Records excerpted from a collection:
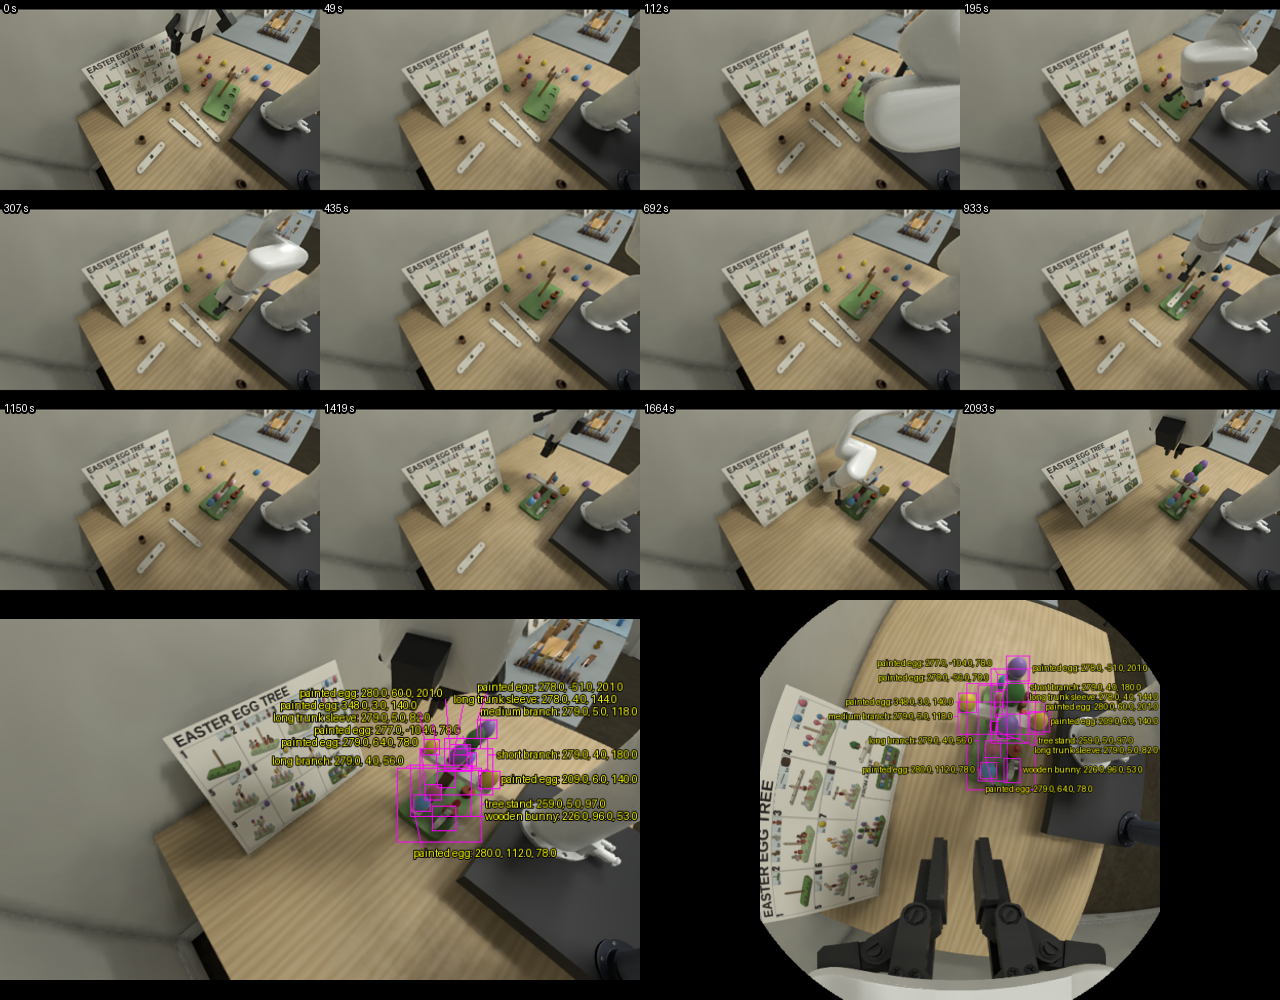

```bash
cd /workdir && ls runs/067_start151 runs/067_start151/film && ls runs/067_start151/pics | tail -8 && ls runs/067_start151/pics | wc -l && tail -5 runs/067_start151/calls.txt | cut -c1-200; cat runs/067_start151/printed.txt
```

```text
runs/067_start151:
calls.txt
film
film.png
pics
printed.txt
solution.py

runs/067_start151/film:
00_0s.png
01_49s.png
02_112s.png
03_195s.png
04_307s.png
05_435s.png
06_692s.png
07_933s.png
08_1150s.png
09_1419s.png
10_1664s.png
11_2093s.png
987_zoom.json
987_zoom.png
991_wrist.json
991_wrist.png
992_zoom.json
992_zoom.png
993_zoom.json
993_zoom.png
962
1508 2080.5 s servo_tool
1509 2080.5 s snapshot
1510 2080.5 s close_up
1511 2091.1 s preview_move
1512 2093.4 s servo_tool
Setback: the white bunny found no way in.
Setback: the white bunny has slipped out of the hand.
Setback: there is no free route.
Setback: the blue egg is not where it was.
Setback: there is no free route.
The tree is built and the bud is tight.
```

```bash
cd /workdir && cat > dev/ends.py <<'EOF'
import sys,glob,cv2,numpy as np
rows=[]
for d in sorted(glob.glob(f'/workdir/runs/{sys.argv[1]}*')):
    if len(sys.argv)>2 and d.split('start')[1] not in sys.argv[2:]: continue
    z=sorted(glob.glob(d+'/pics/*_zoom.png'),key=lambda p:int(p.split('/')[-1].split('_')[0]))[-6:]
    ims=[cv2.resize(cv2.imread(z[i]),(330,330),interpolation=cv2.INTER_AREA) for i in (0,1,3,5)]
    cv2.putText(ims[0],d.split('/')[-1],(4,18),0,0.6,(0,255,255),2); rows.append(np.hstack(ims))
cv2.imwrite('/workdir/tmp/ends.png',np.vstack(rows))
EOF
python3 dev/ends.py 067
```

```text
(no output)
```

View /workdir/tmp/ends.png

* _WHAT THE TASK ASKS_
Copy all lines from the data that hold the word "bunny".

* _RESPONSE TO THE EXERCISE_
Setback: the white bunny found no way in.
Setback: the white bunny has slipped out of the hand.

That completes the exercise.